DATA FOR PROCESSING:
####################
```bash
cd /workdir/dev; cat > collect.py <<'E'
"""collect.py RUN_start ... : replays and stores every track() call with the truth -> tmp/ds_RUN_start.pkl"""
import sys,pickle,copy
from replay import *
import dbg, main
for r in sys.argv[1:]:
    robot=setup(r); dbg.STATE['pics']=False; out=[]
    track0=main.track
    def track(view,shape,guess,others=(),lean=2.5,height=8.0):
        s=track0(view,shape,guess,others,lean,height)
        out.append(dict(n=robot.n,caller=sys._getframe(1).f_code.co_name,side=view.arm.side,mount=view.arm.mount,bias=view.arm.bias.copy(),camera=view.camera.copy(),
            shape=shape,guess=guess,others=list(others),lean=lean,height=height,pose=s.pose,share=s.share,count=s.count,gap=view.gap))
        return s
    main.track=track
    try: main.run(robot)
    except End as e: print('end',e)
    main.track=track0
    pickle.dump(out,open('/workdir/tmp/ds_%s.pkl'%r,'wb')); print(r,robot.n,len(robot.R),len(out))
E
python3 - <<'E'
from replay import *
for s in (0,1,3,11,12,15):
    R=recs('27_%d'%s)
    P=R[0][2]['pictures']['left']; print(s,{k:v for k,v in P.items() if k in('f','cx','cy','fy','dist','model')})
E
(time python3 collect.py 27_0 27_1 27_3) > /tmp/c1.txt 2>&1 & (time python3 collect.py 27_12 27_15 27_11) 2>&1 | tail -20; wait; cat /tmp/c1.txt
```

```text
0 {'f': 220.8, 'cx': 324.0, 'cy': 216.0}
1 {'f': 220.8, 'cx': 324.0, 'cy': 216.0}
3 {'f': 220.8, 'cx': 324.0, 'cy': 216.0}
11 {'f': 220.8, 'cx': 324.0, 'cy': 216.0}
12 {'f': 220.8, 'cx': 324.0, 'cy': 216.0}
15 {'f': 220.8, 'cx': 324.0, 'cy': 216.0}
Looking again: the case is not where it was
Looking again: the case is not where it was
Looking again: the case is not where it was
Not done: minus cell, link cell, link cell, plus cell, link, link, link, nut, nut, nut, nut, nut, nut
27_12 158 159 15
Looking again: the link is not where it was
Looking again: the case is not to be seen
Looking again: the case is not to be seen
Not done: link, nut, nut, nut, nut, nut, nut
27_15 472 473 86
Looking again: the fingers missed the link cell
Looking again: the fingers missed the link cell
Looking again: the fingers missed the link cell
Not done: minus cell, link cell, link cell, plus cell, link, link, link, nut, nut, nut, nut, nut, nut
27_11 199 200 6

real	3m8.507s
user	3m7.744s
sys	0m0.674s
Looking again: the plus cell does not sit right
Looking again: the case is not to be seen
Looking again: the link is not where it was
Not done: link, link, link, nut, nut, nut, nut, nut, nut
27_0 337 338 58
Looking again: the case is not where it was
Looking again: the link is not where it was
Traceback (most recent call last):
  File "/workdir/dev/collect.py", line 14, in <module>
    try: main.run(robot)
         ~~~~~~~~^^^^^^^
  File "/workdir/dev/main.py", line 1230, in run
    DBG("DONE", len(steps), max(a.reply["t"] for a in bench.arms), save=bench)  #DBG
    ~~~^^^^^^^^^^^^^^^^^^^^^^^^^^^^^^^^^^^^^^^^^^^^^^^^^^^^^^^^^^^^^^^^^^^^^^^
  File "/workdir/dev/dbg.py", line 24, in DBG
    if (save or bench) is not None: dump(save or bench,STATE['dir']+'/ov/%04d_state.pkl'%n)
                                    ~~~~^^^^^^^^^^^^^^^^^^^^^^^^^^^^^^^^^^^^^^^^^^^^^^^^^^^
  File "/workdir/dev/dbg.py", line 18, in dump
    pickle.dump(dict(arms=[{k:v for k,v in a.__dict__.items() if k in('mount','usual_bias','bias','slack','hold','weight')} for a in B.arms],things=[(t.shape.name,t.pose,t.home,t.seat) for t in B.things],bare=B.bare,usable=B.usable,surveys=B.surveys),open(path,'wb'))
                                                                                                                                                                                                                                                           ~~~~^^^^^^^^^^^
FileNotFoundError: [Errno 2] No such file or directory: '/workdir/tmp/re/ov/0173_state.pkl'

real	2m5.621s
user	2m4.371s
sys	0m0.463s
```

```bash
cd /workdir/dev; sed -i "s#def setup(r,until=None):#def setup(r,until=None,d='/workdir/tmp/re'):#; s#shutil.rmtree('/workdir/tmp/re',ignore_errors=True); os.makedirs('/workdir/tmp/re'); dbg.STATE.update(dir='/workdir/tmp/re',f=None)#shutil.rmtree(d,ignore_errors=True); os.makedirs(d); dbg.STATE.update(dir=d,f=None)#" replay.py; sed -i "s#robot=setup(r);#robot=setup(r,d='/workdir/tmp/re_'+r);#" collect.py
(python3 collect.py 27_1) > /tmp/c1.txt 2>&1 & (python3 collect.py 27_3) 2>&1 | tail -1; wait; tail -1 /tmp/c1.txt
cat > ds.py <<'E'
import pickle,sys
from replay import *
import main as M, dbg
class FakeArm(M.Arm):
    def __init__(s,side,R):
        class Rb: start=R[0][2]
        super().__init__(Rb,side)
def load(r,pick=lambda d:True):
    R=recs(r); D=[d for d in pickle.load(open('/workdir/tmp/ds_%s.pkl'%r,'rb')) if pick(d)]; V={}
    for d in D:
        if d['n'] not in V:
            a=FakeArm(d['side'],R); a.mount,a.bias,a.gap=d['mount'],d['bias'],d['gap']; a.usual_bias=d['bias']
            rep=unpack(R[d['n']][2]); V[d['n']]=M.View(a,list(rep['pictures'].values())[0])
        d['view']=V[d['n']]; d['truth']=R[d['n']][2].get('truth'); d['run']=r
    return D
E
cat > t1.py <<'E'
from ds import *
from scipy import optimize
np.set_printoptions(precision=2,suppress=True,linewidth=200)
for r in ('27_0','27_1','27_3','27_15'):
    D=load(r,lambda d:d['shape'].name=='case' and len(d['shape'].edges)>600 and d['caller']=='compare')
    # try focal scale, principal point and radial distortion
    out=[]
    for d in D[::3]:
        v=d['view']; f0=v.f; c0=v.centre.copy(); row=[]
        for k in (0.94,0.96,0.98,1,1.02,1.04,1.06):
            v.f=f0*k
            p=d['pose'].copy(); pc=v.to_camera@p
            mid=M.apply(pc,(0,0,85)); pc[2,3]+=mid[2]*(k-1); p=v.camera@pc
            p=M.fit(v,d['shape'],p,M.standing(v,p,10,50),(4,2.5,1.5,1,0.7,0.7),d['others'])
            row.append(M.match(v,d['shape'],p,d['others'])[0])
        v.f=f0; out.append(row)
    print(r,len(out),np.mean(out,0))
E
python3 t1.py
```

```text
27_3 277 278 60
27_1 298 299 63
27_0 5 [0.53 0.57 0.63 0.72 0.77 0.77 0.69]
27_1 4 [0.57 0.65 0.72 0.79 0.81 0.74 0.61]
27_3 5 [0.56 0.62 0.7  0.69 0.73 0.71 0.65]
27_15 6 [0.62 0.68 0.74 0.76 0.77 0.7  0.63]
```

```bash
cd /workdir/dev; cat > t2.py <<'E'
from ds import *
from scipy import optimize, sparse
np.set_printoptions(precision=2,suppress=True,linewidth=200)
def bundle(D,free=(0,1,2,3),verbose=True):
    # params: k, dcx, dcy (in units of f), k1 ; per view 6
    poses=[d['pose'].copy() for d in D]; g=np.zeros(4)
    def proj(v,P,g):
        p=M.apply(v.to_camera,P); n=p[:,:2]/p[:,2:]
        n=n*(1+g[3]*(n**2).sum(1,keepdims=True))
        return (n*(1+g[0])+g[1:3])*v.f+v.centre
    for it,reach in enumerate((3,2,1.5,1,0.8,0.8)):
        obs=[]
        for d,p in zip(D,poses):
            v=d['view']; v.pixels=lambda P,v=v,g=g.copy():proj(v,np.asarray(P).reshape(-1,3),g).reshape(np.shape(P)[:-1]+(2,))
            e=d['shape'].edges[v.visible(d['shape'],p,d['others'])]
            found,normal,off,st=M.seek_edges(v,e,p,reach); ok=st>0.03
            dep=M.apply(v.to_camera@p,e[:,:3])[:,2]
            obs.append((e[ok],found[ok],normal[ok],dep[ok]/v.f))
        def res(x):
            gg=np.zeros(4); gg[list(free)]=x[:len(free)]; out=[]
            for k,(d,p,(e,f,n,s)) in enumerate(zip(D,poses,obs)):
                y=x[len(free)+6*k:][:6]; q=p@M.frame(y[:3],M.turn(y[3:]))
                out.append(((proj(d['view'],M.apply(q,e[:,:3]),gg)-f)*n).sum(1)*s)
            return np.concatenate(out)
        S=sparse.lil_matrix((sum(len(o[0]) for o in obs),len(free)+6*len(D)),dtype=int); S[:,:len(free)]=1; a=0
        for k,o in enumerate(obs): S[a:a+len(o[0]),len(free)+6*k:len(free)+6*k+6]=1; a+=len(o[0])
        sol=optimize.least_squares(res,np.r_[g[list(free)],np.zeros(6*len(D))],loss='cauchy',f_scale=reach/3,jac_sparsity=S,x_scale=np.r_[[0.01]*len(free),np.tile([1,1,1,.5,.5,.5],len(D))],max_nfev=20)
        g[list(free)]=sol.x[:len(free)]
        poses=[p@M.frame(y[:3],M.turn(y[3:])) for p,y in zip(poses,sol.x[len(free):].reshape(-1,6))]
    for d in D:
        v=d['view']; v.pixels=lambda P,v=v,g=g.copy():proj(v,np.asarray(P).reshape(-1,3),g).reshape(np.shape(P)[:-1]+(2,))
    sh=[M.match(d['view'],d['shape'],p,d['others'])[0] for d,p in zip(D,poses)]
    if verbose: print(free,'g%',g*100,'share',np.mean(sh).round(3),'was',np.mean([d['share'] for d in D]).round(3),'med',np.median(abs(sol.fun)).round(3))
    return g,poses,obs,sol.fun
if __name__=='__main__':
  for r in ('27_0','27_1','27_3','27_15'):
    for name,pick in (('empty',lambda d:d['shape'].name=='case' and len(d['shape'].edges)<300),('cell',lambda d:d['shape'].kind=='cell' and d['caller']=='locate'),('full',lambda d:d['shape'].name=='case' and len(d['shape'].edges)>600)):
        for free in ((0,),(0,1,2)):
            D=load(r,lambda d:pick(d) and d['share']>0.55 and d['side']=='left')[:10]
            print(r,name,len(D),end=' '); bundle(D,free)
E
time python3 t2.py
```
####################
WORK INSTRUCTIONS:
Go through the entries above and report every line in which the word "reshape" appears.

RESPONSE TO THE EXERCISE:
            v=d['view']; v.pixels=lambda P,v=v,g=g.copy():proj(v,np.asarray(P).reshape(-1,3),g).reshape(np.shape(P)[:-1]+(2,))
        poses=[p@M.frame(y[:3],M.turn(y[3:])) for p,y in zip(poses,sol.x[len(free):].reshape(-1,6))]
        v=d['view']; v.pixels=lambda P,v=v,g=g.copy():proj(v,np.asarray(P).reshape(-1,3),g).reshape(np.shape(P)[:-1]+(2,))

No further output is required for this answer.